President arrives in Myanmar

Tuesday, 4 March 2014 00:48 -     - {{hitsCtrl.values.hits}}

President Mahinda Rajapaksa arrived at Myanmar’s Nay Pyi Taw International Airport yesterday afternoon to participate in the BIMSTEC Summit. The President was received at the airport by Myanmar’s Minister of Labour Aye Mint, Deputy Foreign Ministers Tin Oo Lwin and Thant Kyaw, Sri Lanka’s Ambassador to Myanmar H.R. Piyasiri and Myanmar’s Ambassador in Sri Lanka Min Thein Zan. Sri Lanka’s Minister of External Affairs Prof. G.L. Peiris and Secretary to the Ministry of External Affairs Kshenuka Seneviratne, who are already in Myanmar to participate in the ministerial level meetings of the BIMSTEC Summit, were also on hand at the airport to greet the President. The Sri Lankan delegation headed by the President will be hosted by President of the Republic of Myanmar Thein Sein to a banquet at the Myanmar International Conference Centre. President Rajapaksa will address the third BIMSTEC Summit tomorrow (4). BIMSTEC is the English acronym for the Bay of Bengal Initiative for Multi–Sectoral Technical and Economic Cooperation. It is a regional grouping of seven South and South-east Asian countries, namely Bangladesh, Bhutan, India, Myanmar, Nepal, Sri Lanka and Thailand. The first BIMSTEC Summit was held in 2004 in the Thai capital of Bangkok while the second was held in the Indian capital of New Delhi. Secretary to the President Lalith Weeratunga is also with the President for the visit.    

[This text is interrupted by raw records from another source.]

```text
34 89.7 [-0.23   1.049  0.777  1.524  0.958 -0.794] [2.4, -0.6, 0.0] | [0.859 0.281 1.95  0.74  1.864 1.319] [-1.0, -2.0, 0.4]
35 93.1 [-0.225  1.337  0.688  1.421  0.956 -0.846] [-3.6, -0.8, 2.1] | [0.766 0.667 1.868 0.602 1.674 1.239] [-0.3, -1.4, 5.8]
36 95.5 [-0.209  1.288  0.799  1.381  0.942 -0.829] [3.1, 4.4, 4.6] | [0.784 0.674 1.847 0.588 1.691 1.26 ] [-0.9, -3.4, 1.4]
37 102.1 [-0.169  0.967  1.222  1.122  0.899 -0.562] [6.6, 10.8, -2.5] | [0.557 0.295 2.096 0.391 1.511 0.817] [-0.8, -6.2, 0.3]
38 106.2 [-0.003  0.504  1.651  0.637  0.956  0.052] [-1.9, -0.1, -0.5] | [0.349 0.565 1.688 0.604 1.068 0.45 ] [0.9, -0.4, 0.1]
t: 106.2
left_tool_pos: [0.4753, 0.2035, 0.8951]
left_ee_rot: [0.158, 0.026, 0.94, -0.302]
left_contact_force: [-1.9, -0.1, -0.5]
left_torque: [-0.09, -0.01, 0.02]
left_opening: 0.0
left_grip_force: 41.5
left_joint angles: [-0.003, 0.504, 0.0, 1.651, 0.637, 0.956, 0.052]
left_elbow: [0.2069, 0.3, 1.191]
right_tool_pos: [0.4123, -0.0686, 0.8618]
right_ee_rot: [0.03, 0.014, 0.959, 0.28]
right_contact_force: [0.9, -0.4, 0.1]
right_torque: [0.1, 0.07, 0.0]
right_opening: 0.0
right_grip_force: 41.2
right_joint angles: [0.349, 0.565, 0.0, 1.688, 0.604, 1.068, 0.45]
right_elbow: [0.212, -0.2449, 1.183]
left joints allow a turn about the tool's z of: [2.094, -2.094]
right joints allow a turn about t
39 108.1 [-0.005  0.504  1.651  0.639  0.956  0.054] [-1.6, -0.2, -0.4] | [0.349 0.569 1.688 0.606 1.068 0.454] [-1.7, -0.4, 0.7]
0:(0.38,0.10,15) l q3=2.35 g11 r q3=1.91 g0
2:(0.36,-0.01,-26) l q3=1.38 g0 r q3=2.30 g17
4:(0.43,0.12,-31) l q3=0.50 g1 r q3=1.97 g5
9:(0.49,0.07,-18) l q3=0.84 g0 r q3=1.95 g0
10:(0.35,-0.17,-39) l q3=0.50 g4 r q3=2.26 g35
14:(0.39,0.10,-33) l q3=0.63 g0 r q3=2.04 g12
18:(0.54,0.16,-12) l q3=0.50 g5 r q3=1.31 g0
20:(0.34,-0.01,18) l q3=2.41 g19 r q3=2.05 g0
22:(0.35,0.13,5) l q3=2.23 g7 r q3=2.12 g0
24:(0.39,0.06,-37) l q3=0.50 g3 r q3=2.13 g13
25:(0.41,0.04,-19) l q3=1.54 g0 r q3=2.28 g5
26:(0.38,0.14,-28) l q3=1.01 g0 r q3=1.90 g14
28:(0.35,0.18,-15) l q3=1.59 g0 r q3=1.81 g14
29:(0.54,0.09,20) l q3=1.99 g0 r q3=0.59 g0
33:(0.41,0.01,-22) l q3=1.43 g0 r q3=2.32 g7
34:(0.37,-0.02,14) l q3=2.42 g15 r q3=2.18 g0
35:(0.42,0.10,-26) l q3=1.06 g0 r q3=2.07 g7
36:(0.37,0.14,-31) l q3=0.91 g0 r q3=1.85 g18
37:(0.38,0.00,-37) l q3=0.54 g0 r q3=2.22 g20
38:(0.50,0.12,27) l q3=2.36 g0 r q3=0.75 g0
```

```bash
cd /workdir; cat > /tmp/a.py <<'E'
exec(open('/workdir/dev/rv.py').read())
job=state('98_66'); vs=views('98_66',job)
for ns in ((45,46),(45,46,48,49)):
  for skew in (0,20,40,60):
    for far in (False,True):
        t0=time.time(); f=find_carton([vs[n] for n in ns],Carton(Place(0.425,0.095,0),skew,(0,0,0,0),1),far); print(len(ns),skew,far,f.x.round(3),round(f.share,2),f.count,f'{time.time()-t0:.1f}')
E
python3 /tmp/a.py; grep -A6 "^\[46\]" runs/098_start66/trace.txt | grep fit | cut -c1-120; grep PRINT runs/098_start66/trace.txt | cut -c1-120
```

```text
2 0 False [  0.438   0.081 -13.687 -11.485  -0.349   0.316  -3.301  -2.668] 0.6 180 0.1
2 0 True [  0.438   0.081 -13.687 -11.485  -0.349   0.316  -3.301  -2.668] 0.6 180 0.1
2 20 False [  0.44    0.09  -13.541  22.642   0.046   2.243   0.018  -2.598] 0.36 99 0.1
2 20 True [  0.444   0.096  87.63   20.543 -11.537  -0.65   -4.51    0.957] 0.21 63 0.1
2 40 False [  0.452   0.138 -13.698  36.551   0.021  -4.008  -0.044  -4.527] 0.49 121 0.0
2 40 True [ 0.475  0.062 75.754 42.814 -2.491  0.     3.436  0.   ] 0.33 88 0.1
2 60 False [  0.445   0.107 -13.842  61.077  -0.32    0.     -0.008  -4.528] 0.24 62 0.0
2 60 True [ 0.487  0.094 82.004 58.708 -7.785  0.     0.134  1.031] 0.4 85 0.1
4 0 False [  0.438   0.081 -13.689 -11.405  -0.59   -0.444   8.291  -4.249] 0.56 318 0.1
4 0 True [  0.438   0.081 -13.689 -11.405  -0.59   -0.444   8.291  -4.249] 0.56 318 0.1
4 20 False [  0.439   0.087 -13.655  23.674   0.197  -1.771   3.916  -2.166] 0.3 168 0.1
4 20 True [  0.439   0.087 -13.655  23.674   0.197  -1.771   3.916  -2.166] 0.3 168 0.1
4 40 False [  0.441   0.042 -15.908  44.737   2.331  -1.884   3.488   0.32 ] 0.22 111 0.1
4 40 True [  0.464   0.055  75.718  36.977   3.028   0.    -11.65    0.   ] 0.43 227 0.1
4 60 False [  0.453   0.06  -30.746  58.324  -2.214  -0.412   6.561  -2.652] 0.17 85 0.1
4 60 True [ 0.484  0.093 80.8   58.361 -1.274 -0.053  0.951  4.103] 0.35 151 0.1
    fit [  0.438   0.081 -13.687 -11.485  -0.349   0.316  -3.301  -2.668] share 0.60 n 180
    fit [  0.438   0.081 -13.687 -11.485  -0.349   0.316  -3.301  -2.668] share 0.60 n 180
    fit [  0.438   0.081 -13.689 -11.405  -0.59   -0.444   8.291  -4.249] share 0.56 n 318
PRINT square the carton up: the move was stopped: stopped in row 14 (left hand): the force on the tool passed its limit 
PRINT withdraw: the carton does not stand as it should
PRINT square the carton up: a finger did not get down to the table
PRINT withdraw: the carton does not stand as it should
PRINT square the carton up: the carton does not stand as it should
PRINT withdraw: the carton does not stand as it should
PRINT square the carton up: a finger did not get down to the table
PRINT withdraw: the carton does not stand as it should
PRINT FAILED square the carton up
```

 Indian FM to discuss key issues with Lankan counterpart in Myanmar

  Reuters: India’s foreign minister, Salman Khurshid, on Monday (March 03) said that many issues are there to discuss with Sri Lankan counterpart in the ongoing Bay Bengal Initiative for Multi-Sectoral Technical and Economic Cooperation (BIMSTEC). “This is a BIMSTEC (Bay Bengal Initiative for Multi-Sectoral Technical and Economic Cooperation) gathering. There are lot of bilateral between heads of government and its part of that, there will be a meeting between them as well, they know each other and they are heads of two neighbouring countries and therefore they may have whole lot of things to discuss. Maybe they will discuss progress that we expect to happen in Sri Lanka. Maybe they will discuss how the housing process is going on, or maybe they will discuss what happened in the visit of the Sri Lankan delegations to South Africa,” said Khurshid. Indian delegation headed by Prime Minister Manmohan Singh is in Myanmar capital Nay Pyi Taw to attend (BIMSTEC). Earlier in the day, Singh met Myanmar President Thein Sein, during what could be his last foreign visit as PM. He’s in the country for a two-day economic summit and called for a “collective vision” to deal with security challenges. Singh also met his Nepal counterpart Sushil Koirala on the sidelines of a two-day economic summit in Myanmar. Singh is likely to use this conference to renew contacts with the seven-nation leaders. Representatives from India, Bangladesh, Sri Lanka, Thailand, Myanmar, Bhutan and Nepal will attend the summit. India and Sri Lanka, who enjoy strong cultural bonds, have shared a complex diplomatic relationship since the 1980s. India first trained Sri Lanka’s Tamil Tiger rebels - fighting for a separate Tamil state in the north and east of the island - in the early 1980s but later sent peacekeeping troops to enforce a peace accord. New Delhi, however, moved away from the island’s bloody conflict after the assassination of former Indian Prime Minister Rajiv Gandhi in 1991, blamed on the Tamil Tigers. Earlier in the day, Singh urged South and East Asian countries for a “collective vision” to deal with security challenges stemming from terrorism as well as international crime and drug trafficking, to bring about peace, stability and development in Asia.